Business

Dr. Paul M. Ellwood Jr., Architect of the H.M.O., Is Dead at 95

In the 1960s, while working for the American Rehabilitation Foundation, Dr. Elwood formed a health policy research group called Interstudy. The group sought ways to apply business management techniques to improve health care and reduce costs. It became the UnitedHealth Group a few years later and founded the HMO, which is now one of the largest health companies in the country.

In the early 1970s, Dr. Elwood, who gave up his medical career, moved to Wyoming, entered real estate and founded the Jackson Hole Group. He talks about new medical strategies.
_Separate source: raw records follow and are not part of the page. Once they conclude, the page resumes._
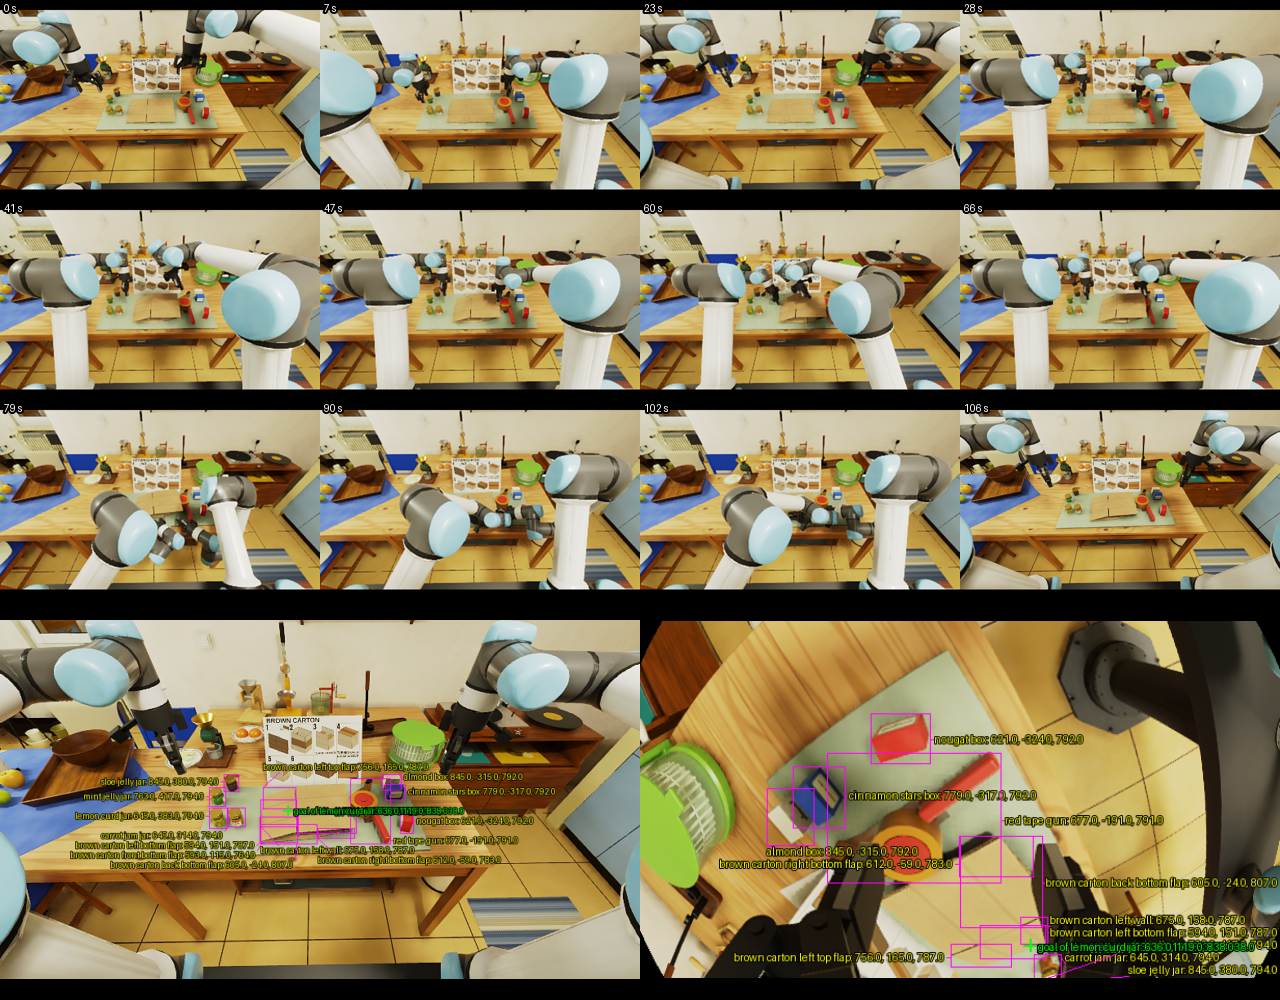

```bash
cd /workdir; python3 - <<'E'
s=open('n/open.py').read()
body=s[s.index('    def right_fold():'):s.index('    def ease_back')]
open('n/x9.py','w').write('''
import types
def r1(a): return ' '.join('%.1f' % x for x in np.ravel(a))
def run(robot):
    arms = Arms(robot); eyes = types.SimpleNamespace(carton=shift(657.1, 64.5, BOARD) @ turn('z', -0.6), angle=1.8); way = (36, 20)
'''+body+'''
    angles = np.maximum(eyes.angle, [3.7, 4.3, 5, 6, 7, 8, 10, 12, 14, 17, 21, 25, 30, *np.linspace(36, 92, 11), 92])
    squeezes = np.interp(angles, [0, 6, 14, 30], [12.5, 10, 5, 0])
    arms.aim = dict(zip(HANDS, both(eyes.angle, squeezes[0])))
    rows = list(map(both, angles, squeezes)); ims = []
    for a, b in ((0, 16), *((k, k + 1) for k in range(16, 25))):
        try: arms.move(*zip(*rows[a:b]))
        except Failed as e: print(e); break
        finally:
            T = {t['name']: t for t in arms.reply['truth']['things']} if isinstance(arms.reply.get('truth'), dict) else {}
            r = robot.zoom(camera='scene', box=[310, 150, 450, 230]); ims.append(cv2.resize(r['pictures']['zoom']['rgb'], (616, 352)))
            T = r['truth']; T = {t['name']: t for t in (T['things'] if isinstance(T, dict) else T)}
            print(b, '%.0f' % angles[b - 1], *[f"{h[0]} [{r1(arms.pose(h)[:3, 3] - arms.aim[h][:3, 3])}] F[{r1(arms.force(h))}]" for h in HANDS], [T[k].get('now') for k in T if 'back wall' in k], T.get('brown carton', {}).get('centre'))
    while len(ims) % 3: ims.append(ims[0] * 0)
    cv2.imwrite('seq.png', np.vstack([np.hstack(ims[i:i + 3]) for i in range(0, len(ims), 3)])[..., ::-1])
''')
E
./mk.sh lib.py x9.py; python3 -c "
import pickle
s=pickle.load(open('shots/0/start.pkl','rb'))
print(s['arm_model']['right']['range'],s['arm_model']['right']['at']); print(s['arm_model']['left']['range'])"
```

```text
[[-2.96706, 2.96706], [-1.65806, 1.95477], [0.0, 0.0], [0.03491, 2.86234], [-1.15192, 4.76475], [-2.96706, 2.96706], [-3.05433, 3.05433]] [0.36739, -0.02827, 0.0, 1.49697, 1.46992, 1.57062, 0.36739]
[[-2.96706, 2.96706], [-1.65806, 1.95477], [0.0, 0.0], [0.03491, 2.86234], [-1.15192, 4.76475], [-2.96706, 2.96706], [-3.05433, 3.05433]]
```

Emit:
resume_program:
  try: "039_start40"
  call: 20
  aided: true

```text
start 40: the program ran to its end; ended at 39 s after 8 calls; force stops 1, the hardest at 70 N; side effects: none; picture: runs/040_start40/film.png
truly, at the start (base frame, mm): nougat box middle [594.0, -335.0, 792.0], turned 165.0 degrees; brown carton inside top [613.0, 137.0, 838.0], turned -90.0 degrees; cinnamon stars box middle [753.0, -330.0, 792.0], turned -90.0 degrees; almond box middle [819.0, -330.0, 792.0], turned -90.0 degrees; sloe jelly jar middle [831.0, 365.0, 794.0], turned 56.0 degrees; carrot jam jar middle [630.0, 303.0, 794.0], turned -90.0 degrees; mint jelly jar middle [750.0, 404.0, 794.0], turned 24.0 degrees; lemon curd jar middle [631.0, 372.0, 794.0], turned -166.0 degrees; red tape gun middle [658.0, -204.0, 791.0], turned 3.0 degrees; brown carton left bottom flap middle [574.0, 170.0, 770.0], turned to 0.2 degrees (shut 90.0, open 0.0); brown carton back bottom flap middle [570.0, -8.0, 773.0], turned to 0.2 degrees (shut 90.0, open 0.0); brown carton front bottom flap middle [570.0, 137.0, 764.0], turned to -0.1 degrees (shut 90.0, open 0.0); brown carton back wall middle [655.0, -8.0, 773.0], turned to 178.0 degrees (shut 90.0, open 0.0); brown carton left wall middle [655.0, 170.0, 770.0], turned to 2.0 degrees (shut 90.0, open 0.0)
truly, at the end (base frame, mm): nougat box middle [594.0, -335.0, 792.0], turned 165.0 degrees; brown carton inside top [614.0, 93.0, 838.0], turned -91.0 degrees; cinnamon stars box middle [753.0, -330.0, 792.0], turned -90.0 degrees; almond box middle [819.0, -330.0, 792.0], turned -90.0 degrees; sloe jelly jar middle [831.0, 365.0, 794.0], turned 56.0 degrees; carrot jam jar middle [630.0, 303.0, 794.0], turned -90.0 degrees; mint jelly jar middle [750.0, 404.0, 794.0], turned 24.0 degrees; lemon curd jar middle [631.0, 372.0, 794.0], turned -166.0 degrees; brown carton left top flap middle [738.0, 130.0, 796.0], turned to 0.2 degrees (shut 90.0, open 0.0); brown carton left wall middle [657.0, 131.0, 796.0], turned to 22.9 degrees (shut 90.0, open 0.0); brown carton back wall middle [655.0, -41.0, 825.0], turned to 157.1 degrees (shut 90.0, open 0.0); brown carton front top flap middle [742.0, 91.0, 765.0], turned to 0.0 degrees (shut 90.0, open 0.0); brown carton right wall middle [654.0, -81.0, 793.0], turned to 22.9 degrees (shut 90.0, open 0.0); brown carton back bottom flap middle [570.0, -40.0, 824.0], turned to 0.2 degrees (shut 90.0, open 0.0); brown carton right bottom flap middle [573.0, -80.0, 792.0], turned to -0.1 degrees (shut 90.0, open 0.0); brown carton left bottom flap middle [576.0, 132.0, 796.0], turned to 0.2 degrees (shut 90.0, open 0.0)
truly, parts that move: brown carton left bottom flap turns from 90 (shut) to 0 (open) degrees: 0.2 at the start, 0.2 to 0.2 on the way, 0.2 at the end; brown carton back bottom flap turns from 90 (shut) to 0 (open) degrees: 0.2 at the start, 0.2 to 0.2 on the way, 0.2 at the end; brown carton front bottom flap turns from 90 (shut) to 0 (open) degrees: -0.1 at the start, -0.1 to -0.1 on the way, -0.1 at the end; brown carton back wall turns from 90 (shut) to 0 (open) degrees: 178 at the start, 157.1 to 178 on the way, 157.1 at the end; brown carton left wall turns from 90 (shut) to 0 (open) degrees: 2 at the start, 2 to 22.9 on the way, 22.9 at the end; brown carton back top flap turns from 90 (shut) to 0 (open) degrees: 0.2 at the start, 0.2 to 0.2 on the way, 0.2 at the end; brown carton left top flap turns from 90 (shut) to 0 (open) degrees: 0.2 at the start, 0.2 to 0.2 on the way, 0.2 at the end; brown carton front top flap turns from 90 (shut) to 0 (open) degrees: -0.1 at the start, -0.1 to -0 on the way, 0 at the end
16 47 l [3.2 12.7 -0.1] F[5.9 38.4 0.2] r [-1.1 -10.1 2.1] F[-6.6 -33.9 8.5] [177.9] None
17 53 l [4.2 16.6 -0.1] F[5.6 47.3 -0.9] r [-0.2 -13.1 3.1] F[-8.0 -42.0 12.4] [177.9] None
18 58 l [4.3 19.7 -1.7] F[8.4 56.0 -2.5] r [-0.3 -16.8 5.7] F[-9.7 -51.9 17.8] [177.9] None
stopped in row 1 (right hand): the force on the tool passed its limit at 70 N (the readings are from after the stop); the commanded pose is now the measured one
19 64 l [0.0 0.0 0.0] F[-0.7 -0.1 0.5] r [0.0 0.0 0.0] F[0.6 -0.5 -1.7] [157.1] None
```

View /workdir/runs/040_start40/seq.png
The group has produced a number of reports, most notably Bill Clinton’s 1992 presidential election, which promises to reform the health care system for millions of runaway costs and uninsured people. Was used when After Mr. Clinton’s election, Dr. Elwood, economist Alan C. Entven and others devised a blueprint for the administration’s “controlled competition” health reform proposal.

It would have united businesses and individuals into co-operatives, buying insurance from partnerships of doctors, hospitals and insurance companies competing for businesses, covering almost all uninsured Americans. The plan led by Hillary Clinton failed in 1994, but by then Dr. Elwood and his colleagues had distanced themselves from the plan over the level of regulation it would impose.

Dr. Elwood, who lived in Bellingham in northern Seattle, retired as president of the Jackson Hole Group in 2002. He and his first wife, Elizabeth Ann (Schwenck) Elwood, had three children: Deborah, Cynthia, and David. They divorced in 1990 and Elizabeth Ann later died. In 2000, he married Barbara Winch. In addition to his wife, Dr. Elwood survives with his three children and five grandchildren.

Later, he defended what was called “outcome management.” This is a national database showing how patient treatment actually works. Without such measures, he said, there was no way for healthcare providers and policy makers to know if health care was at risk to reduce costs, and there was no way to evaluate reform proposals. Insisted.